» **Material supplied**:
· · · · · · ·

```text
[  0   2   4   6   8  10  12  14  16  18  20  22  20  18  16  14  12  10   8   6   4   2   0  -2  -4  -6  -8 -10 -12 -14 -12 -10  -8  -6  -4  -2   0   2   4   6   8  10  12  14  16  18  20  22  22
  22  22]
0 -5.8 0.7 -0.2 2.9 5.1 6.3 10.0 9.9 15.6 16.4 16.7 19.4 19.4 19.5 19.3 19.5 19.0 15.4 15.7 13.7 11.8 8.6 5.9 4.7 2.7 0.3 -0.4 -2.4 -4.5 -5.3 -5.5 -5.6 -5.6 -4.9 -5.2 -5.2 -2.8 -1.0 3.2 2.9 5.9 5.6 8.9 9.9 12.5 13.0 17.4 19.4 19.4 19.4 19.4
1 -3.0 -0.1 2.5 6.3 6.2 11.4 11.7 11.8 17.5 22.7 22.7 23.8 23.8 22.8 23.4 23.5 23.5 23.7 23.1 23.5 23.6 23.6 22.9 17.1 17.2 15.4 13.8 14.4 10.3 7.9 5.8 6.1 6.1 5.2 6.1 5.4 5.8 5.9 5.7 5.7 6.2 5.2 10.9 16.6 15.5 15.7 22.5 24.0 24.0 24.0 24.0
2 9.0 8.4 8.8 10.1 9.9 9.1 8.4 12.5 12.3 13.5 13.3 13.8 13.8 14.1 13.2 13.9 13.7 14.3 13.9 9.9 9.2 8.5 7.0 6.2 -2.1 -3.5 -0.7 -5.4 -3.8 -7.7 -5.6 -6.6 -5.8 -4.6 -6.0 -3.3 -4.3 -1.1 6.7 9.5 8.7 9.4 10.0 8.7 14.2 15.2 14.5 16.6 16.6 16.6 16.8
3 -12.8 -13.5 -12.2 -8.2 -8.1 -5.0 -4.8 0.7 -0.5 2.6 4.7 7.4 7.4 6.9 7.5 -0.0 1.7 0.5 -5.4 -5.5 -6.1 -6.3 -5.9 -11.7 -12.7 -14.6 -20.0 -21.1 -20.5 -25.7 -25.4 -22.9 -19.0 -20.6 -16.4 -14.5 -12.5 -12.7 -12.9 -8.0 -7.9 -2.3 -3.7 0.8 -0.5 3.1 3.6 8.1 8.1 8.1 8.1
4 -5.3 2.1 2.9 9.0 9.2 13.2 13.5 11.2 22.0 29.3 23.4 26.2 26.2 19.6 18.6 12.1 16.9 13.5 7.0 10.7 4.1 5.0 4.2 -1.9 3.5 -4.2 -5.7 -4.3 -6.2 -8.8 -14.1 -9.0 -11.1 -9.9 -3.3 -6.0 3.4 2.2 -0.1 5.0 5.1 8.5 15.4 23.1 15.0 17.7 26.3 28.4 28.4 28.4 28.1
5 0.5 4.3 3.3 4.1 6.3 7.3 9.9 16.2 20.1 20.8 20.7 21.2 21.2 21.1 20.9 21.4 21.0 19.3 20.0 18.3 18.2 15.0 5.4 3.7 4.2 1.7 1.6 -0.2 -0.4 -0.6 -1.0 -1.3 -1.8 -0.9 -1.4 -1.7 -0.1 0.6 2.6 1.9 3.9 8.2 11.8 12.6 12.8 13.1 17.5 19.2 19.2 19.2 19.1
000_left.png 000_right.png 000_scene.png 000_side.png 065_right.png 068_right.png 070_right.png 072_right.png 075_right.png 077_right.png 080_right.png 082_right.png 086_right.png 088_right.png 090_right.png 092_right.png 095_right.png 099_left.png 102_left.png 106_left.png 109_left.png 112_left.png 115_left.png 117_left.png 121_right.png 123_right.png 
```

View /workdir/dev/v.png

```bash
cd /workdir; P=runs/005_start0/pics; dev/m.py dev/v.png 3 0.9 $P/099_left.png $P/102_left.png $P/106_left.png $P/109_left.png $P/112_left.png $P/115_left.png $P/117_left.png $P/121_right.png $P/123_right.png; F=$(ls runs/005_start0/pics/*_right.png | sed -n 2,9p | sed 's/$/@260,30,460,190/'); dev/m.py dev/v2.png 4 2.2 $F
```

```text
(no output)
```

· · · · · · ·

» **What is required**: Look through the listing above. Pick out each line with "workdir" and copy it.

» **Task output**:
View /workdir/dev/v.png
cd /workdir; P=runs/005_start0/pics; dev/m.py dev/v.png 3 0.9 $P/099_left.png $P/102_left.png $P/106_left.png $P/109_left.png $P/112_left.png $P/115_left.png $P/117_left.png $P/121_right.png $P/123_right.png; F=$(ls runs/005_start0/pics/*_right.png | sed -n 2,9p | sed 's/$/@260,30,460,190/'); dev/m.py dev/v2.png 4 2.2 $F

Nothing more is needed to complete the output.